Love

A powerful word that unites the world.

Defining love for myself, my husband and child is evolving into a sweetness and depth like a fine wine. Perhaps this love tastes like a vintage reserve that you sip and exhale, exclaiming, “yes, this is lovely!”

Let’s start from the beginning, shall we?

As a little girl I had a warped view of love. I desperately craved love and was not finding it from the source who I thought would offer it, namely my parents. Praise God that the Lord has redeemed that with my mom, but I can still speak to my personal thoughts and feelings as a child.

Back to that little girl…

From a young age (right after Kindergarten) I was actively aware that something was wrong with me, or so I thought. I started to put on weight and be “chubby” at age 6. Prior to this, I was thin, carefree, spirited, and happy! 1st Grade began with much insecurity. I can’t pinpoint each occurrence that would make that so, but suffice to say life was different for me.

Dwelling on those daily unkind thoughts, the idea that I didn’t look like everyone else and therefore didn’t feel worthy, continued to grow and balloon with each new birthday.

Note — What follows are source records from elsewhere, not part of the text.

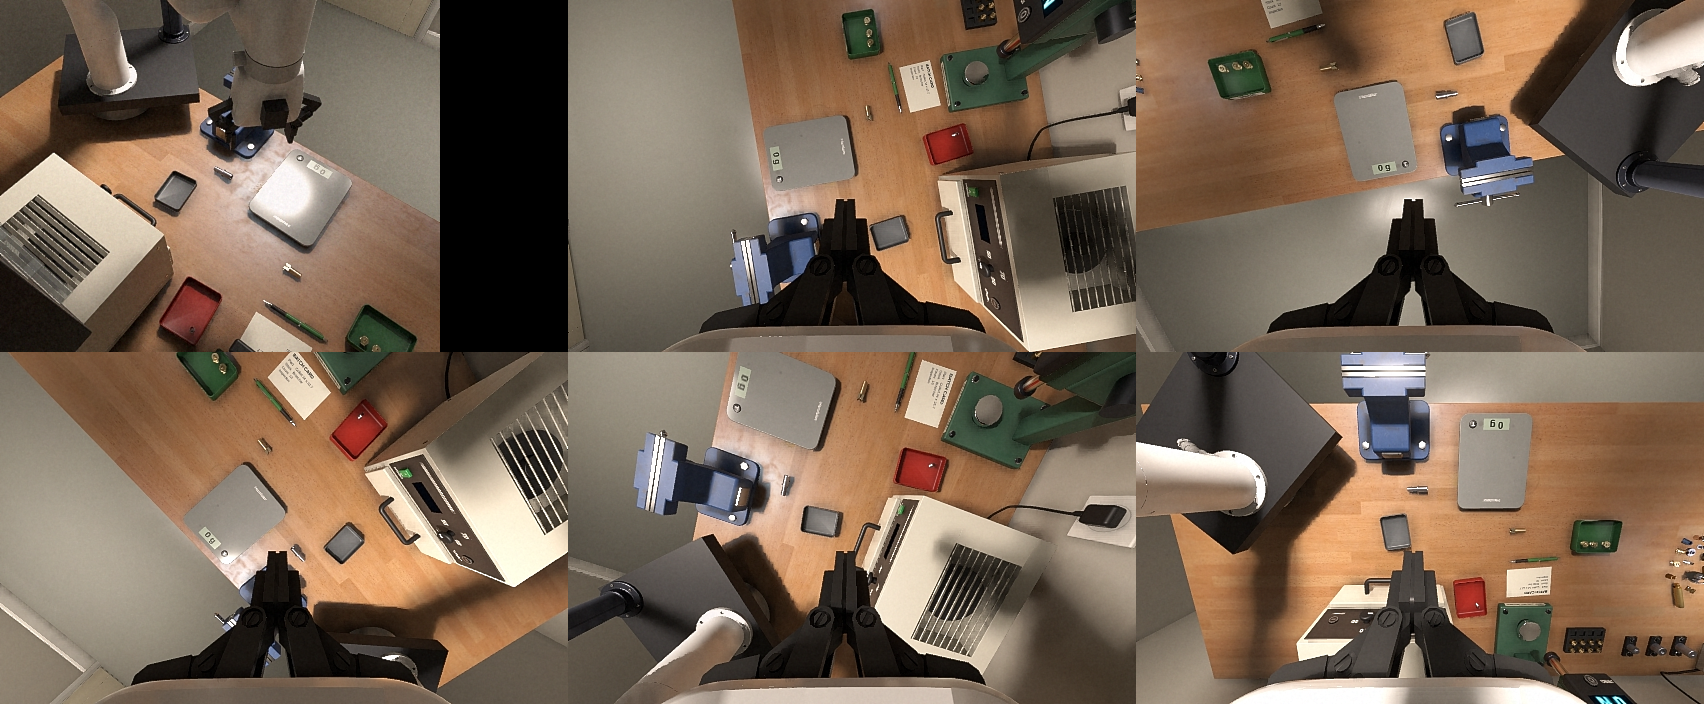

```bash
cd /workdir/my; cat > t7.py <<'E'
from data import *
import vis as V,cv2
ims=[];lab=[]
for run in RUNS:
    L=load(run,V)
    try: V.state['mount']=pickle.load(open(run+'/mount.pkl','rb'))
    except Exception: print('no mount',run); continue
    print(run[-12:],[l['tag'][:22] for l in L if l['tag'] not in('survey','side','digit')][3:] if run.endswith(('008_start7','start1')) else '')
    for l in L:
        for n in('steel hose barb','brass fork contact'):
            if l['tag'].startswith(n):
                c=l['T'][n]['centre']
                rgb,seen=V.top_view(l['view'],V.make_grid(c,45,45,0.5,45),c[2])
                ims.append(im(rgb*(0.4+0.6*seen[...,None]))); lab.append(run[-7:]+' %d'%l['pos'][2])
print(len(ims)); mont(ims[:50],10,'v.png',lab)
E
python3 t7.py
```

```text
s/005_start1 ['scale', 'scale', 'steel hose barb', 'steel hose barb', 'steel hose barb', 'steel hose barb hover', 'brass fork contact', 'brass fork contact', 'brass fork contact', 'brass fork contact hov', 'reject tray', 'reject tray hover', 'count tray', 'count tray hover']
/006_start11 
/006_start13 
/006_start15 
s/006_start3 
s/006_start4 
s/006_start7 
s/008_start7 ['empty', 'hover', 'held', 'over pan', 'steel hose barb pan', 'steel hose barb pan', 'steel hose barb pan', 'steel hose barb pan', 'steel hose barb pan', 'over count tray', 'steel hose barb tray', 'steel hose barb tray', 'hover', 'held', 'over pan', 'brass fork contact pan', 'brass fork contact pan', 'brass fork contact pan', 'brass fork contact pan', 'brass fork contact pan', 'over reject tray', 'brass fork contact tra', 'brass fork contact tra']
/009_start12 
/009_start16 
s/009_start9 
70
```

I loved to dance and my mom had put me into dance lessons around age 4. I loved dance class! Even so, my feelings toward dance became a vacillating love/hate type of relationship. While I LOVED to dance and LOVED music, when I walked into the dance studio, I was often overcome with thoughts like “why aren’t I skinny like the other girls?”

By 2nd, 3rd grade I had a chubby tummy and didn’t look the same way in costumes as my classmates. I adored dancing and would have given my right arm to look like my peers (intense feelings… I know).

Kids can be cruel and disrespectful and I am sure they picked up on my insecurities as the fat shaming at my public school increased every year until late High School. The boys, one in particular named Matt, was crueler then the girls. I remember coming home crying nearly every day. Feelings worthlessness, and not good enough permeated my mind often.

Unfortunately, when I returned home each day, I didn’t feel loved either. Often, my sister and I would return home and my dad would be asleep after our 1 hour bus ride home and my mom would still be at work or commuting.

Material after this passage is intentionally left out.